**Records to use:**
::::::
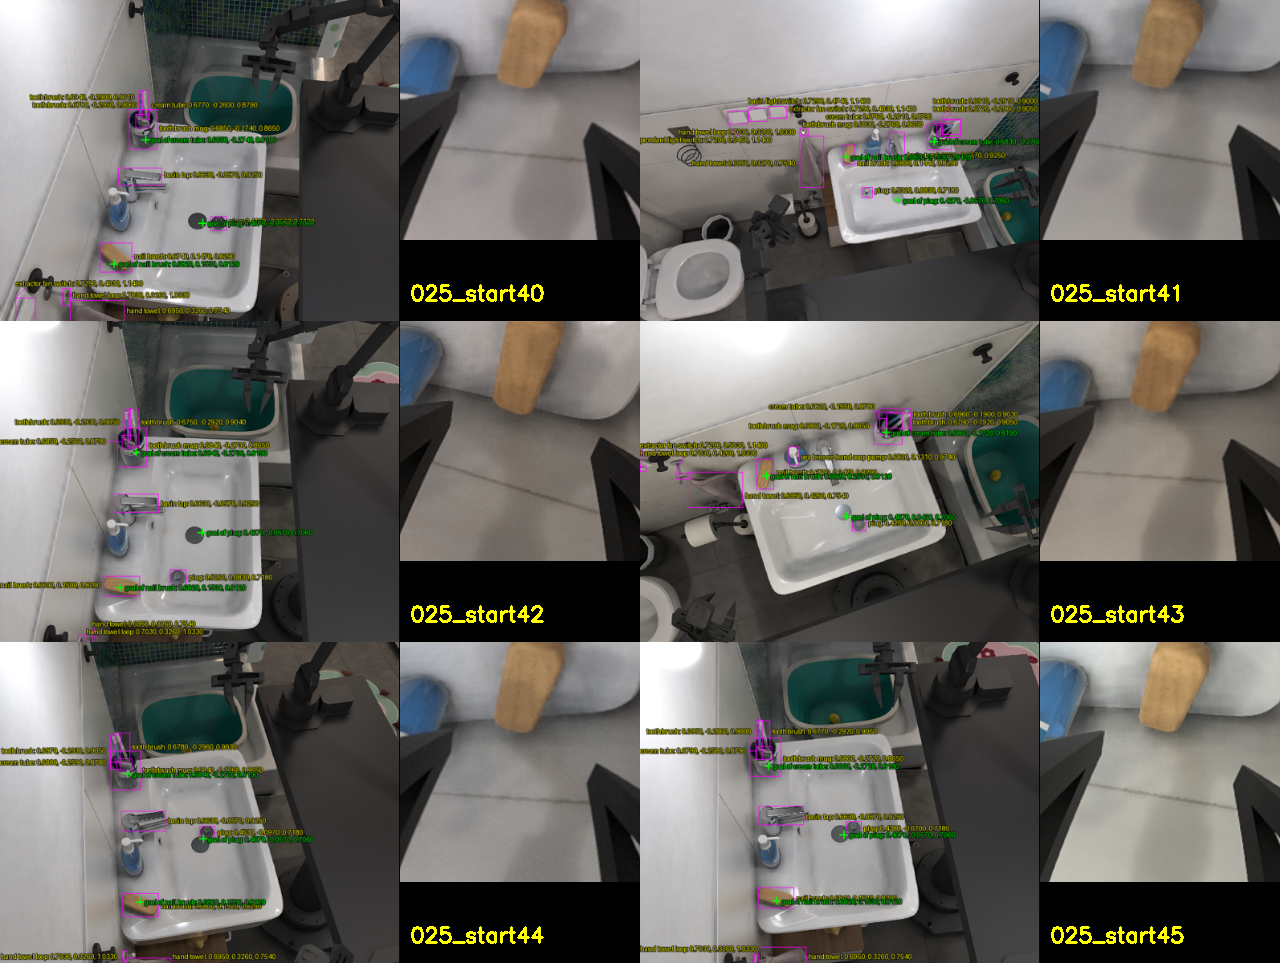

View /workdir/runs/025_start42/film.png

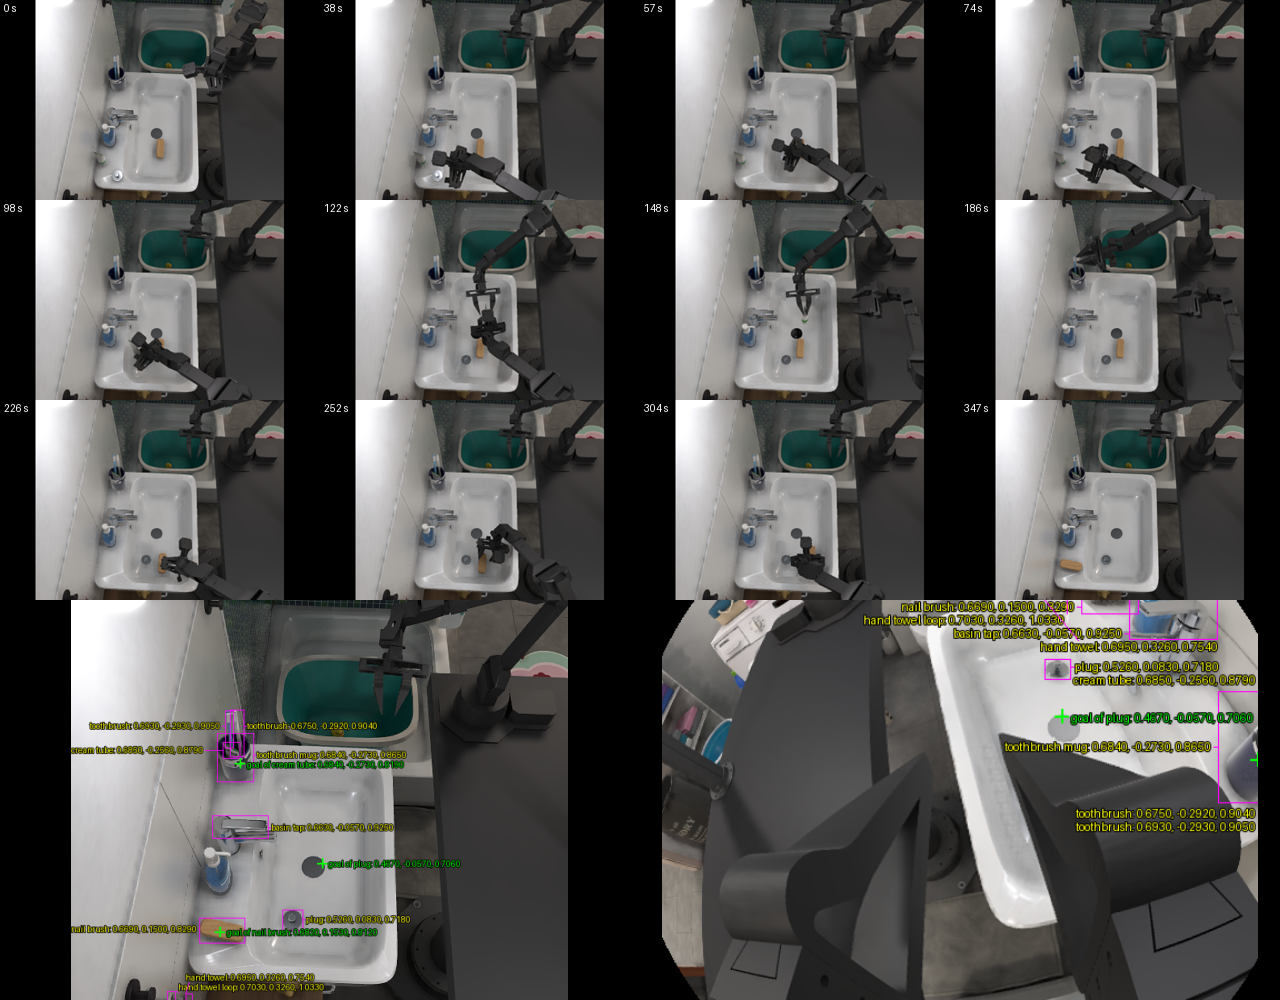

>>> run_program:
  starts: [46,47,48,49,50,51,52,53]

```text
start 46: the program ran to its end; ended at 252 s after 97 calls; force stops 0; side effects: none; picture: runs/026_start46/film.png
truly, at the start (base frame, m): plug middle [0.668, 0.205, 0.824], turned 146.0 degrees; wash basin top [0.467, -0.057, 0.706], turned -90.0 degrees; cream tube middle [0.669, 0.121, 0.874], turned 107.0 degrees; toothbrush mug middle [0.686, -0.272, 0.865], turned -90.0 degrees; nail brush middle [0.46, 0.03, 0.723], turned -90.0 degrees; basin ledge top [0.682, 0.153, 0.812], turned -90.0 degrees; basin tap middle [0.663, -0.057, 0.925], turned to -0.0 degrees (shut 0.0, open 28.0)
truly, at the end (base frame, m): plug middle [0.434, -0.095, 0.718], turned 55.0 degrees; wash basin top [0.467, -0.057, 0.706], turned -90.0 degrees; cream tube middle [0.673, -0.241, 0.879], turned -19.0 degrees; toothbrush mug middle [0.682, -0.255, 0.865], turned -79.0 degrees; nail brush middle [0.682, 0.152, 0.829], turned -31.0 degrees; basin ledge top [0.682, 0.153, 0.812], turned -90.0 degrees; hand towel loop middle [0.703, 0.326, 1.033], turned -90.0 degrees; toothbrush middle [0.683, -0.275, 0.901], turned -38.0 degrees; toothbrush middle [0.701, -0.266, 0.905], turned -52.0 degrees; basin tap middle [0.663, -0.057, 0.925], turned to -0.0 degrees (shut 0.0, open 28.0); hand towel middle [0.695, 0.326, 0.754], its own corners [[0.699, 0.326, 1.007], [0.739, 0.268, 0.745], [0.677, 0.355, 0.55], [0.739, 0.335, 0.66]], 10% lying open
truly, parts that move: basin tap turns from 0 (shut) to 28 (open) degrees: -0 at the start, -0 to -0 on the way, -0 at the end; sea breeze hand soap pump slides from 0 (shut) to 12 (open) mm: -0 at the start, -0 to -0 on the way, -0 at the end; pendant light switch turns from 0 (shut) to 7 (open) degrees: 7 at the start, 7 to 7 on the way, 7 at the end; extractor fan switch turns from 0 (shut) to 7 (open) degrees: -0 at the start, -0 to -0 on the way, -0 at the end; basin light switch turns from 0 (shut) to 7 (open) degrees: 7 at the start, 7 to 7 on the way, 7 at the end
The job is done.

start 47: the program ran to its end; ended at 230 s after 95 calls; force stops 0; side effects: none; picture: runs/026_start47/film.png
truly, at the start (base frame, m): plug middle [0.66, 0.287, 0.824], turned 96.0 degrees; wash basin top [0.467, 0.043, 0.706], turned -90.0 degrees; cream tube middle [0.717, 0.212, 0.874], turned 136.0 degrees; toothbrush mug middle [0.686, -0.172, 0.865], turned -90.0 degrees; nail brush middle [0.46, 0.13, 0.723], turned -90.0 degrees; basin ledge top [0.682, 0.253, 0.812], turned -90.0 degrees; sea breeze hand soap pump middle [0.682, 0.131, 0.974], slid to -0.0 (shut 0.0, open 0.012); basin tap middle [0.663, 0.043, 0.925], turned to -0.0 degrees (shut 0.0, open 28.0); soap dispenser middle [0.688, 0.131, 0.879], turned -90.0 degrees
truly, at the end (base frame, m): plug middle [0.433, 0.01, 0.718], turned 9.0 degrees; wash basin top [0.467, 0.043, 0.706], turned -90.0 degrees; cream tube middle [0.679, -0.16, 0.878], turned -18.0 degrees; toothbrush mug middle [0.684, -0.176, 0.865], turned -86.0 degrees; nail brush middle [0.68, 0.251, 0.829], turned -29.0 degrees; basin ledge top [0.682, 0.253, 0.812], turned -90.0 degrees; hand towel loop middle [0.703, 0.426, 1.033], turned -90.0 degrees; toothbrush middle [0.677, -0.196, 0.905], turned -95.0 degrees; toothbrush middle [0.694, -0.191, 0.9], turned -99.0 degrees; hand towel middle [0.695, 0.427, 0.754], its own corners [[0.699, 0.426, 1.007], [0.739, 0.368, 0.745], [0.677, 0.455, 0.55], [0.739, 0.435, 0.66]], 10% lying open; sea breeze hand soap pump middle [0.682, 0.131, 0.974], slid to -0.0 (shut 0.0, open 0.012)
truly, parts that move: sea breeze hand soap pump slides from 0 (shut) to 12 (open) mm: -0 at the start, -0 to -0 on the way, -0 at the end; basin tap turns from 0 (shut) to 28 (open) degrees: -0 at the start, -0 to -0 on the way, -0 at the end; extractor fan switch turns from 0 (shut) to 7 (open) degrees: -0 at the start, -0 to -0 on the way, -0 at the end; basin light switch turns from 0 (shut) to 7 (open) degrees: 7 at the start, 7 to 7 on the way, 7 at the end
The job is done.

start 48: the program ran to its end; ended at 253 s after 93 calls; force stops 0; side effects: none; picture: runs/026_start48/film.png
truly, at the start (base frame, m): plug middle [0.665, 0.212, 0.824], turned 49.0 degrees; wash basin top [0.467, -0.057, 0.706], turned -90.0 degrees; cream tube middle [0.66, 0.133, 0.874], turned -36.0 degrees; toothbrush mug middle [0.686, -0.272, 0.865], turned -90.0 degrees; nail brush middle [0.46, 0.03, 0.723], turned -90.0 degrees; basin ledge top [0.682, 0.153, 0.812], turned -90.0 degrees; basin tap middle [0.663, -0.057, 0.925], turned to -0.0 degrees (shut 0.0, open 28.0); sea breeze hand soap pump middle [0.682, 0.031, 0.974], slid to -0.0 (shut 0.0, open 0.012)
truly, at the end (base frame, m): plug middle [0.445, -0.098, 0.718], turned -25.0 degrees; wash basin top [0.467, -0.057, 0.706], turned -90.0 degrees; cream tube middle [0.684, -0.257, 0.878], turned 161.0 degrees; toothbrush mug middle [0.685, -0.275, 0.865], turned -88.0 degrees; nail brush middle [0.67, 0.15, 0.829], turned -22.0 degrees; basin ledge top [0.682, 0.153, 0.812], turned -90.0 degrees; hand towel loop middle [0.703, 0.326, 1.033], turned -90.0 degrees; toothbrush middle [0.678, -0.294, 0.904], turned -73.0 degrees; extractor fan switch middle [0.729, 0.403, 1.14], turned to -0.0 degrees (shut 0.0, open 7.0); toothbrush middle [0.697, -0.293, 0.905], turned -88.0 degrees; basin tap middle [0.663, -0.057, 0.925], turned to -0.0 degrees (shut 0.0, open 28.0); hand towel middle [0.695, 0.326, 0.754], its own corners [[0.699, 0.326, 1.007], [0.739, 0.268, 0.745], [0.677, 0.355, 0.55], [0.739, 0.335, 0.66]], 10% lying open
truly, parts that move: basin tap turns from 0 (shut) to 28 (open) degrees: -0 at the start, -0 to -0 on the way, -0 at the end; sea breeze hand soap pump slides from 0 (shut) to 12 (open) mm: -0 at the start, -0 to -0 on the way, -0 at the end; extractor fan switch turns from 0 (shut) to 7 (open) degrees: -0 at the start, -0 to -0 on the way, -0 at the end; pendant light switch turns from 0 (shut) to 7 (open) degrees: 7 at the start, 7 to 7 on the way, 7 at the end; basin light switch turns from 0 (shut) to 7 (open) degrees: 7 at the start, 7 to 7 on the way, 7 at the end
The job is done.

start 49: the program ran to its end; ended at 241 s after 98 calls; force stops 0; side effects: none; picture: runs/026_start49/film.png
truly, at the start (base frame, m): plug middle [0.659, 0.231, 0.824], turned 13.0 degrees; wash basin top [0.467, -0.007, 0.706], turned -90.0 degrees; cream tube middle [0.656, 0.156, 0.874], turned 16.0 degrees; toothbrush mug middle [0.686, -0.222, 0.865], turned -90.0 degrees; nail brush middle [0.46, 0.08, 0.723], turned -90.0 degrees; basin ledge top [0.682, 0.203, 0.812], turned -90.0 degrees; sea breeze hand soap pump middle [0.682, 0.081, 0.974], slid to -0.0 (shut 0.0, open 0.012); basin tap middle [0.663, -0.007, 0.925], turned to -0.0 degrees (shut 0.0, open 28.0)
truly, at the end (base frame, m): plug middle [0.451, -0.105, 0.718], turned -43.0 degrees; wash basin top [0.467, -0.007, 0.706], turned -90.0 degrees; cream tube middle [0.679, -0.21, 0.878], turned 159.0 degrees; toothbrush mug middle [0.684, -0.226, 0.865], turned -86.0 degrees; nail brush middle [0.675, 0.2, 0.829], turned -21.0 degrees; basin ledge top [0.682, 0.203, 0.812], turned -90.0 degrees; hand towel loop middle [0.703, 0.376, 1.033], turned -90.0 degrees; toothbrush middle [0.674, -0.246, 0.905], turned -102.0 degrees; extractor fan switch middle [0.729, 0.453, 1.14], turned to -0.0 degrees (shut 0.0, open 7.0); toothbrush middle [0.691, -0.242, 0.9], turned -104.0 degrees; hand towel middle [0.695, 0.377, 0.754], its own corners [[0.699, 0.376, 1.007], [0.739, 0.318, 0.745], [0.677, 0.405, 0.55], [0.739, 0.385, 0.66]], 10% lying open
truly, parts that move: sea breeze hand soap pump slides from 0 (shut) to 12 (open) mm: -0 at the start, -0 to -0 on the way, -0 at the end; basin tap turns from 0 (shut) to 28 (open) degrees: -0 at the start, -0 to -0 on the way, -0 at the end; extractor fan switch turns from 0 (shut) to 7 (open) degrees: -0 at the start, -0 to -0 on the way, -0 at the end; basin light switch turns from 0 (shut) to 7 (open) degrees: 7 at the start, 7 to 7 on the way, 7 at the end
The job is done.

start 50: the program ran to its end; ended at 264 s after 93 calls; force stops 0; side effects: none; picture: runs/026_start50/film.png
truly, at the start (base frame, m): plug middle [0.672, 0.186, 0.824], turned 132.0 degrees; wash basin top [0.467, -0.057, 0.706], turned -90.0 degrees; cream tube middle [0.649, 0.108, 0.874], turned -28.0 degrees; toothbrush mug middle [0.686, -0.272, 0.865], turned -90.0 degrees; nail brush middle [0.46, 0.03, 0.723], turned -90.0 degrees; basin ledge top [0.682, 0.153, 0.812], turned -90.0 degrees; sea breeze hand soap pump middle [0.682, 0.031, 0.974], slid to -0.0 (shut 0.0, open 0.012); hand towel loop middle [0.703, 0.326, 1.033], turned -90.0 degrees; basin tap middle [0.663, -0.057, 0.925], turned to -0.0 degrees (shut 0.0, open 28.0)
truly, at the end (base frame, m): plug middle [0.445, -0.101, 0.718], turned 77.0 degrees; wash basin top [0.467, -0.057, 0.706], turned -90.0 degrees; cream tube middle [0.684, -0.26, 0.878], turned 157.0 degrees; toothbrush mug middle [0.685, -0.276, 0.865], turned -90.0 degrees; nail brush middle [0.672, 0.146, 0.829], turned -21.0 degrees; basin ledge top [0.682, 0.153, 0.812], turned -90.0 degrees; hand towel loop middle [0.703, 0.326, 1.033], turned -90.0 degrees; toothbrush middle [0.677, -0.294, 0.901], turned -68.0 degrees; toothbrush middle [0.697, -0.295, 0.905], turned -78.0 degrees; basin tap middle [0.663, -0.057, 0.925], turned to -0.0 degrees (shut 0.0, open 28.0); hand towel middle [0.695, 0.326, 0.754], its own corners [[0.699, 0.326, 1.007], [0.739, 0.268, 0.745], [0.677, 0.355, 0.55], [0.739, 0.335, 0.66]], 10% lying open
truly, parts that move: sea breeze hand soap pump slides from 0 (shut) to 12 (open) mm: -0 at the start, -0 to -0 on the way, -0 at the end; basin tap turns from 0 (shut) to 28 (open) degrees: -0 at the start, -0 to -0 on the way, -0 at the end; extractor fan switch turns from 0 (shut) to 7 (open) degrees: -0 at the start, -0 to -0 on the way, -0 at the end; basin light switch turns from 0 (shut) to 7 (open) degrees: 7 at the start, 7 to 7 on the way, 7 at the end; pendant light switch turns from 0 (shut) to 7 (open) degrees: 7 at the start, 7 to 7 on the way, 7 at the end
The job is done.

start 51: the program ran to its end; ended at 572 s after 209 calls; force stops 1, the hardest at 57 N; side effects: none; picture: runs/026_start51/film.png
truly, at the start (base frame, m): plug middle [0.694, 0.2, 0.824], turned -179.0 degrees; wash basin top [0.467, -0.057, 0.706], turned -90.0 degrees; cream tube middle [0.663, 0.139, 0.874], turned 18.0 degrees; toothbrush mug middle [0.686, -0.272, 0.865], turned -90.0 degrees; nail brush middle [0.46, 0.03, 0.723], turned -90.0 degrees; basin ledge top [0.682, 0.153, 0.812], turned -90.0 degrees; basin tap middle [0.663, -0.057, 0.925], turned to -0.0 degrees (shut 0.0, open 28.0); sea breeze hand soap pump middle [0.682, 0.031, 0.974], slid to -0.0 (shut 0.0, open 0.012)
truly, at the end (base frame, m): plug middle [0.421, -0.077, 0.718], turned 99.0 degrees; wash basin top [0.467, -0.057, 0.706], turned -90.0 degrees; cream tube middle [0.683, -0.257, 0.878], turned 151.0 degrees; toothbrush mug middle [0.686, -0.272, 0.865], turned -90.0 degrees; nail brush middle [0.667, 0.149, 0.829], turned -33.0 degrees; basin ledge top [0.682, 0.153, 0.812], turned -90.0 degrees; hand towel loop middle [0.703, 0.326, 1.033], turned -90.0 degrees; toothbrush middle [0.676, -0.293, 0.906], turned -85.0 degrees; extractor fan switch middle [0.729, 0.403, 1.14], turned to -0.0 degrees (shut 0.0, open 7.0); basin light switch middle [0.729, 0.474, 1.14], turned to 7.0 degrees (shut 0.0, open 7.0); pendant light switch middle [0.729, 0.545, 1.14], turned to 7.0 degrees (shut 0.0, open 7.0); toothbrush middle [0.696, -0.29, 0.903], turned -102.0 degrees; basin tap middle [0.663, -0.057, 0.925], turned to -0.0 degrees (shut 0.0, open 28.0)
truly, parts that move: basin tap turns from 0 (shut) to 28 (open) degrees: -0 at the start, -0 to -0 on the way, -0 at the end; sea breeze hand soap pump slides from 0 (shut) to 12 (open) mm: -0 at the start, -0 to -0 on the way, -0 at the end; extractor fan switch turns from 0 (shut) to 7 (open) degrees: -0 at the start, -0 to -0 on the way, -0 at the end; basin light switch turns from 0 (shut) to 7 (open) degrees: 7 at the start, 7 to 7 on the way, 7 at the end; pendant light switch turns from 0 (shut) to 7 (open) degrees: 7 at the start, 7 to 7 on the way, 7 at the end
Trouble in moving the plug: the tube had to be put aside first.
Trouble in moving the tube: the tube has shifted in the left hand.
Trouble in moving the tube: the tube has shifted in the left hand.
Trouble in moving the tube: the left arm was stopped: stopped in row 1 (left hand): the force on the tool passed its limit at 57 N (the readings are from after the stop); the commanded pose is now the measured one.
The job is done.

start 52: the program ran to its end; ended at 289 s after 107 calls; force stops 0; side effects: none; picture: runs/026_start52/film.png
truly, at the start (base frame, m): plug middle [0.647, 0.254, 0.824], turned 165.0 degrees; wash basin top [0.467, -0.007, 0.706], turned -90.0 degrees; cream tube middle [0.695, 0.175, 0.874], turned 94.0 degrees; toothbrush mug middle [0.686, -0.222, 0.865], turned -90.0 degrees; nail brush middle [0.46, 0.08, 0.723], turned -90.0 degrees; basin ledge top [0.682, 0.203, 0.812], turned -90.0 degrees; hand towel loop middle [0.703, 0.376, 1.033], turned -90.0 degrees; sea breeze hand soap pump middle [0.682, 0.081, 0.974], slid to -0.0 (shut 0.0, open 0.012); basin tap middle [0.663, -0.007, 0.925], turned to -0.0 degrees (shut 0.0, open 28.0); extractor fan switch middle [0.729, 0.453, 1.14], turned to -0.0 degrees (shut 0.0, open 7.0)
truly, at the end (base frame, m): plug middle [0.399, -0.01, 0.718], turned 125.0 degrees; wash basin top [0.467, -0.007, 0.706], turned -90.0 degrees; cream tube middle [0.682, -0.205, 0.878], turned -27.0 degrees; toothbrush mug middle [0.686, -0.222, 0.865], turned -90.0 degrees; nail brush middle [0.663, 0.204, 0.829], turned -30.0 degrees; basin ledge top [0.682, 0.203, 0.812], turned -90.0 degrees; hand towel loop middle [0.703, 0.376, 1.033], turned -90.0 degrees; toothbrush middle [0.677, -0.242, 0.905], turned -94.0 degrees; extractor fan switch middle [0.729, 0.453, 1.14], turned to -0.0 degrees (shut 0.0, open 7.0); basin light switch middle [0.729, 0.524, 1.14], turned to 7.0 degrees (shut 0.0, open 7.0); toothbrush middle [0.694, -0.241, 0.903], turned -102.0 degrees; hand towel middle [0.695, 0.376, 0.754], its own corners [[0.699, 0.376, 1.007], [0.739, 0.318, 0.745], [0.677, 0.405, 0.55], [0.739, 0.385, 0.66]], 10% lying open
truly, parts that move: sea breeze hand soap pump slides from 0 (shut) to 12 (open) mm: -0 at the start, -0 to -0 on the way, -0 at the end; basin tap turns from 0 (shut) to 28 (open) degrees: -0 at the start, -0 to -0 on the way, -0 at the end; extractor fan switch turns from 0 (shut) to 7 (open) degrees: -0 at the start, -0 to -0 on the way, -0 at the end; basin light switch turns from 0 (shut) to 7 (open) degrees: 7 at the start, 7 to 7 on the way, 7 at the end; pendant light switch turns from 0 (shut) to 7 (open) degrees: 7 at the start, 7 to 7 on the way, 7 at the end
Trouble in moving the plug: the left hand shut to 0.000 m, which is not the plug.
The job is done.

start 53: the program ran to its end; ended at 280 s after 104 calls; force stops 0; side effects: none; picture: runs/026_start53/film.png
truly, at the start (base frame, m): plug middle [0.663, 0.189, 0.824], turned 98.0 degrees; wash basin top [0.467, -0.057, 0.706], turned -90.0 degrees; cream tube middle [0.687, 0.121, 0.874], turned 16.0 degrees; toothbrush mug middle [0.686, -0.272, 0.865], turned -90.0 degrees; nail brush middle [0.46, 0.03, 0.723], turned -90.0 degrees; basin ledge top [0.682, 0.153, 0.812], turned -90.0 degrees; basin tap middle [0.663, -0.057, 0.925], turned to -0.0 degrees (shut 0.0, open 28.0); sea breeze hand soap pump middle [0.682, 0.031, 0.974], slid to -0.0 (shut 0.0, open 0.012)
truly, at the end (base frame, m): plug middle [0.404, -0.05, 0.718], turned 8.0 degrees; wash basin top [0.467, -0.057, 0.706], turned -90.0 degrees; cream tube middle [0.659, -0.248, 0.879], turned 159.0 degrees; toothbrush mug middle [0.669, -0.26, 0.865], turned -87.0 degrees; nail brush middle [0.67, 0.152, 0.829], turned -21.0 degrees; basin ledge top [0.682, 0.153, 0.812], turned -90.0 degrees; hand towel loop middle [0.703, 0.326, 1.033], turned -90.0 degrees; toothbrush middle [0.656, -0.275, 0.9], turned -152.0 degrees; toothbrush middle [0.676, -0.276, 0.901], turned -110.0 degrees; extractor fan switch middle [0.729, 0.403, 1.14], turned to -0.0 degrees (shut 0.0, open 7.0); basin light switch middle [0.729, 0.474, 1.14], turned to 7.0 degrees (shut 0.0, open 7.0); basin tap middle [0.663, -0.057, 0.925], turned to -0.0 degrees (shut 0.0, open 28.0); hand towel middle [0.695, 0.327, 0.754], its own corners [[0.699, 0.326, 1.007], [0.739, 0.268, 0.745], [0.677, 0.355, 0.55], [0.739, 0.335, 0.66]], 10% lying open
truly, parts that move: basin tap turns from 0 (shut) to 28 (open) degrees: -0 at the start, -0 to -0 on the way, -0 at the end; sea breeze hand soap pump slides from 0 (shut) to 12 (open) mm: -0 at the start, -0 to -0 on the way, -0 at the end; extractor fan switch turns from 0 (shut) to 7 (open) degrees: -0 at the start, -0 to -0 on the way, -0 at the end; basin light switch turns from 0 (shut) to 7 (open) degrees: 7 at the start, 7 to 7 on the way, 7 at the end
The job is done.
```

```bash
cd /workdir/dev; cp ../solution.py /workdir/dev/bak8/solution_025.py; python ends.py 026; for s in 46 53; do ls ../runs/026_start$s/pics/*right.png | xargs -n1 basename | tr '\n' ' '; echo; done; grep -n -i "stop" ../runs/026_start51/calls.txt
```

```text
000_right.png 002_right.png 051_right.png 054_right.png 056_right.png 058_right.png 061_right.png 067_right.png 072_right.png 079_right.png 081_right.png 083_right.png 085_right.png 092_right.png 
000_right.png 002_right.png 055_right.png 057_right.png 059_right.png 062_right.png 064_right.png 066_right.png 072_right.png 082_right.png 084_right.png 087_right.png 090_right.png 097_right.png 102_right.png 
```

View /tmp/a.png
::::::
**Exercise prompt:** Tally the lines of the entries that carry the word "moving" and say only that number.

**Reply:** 5